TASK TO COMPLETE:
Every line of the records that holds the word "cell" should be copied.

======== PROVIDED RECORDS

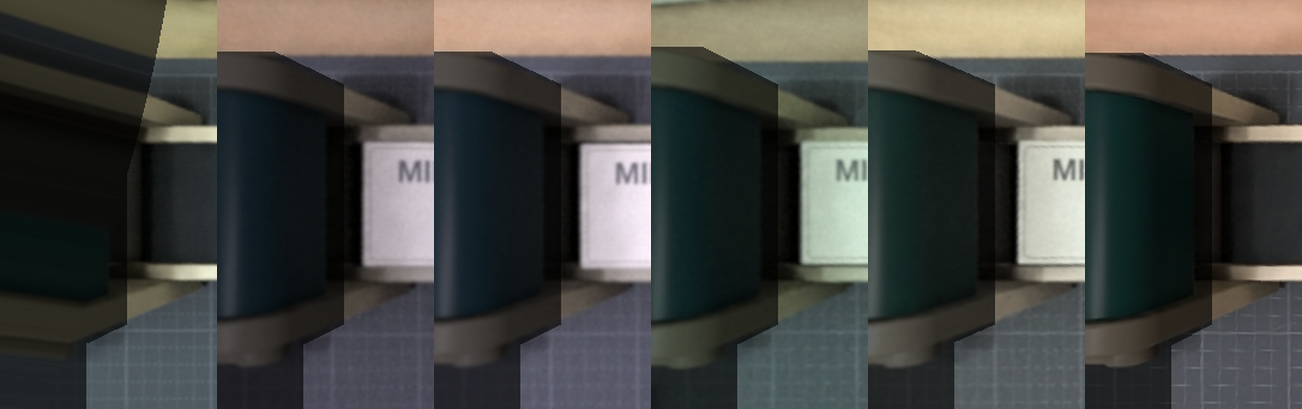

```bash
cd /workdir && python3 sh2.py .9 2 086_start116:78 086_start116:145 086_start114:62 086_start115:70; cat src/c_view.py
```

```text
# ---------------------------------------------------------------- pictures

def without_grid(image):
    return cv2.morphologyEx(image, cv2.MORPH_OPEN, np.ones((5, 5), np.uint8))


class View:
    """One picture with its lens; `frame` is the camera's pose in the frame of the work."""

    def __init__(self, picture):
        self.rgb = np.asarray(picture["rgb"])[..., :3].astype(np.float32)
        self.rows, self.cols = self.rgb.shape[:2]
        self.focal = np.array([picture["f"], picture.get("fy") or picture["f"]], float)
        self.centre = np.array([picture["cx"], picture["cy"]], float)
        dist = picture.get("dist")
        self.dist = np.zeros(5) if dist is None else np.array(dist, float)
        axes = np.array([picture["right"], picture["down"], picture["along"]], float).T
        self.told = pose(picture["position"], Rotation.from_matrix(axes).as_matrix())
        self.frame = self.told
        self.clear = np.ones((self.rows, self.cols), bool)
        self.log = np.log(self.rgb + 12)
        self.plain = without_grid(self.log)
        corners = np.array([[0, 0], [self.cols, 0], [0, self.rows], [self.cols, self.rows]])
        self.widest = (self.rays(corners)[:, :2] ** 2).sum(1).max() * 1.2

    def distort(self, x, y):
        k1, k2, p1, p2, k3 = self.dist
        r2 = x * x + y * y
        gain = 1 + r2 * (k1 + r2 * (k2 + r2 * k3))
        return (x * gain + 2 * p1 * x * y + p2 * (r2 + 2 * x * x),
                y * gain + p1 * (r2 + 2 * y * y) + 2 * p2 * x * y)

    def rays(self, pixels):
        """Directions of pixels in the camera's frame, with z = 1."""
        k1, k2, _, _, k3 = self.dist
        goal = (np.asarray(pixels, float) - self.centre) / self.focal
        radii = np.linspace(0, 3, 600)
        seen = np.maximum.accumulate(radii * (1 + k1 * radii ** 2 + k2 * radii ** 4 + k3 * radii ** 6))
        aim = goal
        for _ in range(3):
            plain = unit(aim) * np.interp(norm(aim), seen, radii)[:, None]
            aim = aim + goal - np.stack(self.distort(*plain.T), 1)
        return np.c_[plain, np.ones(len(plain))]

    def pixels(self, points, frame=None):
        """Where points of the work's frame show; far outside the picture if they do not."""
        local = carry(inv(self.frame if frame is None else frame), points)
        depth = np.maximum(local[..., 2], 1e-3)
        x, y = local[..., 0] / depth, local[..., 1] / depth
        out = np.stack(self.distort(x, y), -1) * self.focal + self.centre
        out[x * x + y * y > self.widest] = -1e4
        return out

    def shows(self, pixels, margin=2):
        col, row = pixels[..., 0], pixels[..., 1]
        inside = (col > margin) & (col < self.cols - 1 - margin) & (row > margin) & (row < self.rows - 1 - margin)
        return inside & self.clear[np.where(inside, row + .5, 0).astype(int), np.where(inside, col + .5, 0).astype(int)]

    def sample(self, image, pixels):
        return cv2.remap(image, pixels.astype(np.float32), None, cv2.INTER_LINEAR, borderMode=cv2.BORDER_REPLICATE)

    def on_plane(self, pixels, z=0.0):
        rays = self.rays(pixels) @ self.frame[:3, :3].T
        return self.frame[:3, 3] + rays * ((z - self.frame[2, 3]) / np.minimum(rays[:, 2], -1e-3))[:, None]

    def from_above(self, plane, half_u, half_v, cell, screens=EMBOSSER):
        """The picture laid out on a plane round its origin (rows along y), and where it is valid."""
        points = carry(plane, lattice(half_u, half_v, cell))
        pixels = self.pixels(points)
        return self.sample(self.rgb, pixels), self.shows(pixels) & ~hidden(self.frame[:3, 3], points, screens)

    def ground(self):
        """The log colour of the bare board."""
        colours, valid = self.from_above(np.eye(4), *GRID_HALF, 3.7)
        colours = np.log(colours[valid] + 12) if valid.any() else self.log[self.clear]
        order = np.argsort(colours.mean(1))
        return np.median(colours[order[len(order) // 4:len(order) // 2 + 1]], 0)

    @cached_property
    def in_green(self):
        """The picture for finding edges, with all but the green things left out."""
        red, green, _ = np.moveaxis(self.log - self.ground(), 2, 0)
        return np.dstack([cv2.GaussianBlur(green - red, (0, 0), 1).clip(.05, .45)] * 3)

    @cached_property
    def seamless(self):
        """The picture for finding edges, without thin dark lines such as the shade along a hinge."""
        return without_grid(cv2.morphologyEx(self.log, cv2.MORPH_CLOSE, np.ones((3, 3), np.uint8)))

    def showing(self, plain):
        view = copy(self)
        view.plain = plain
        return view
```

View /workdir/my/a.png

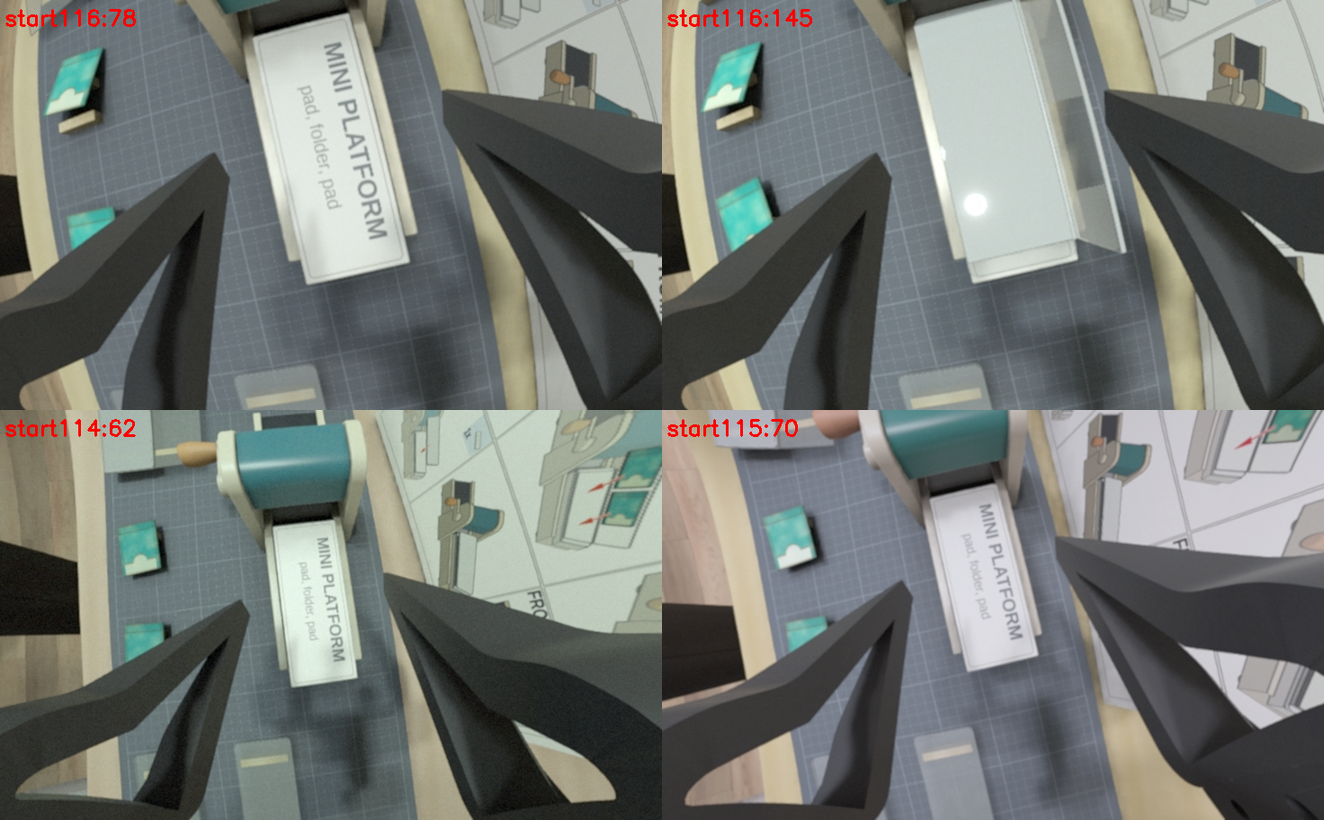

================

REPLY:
    def from_above(self, plane, half_u, half_v, cell, screens=EMBOSSER):
        points = carry(plane, lattice(half_u, half_v, cell))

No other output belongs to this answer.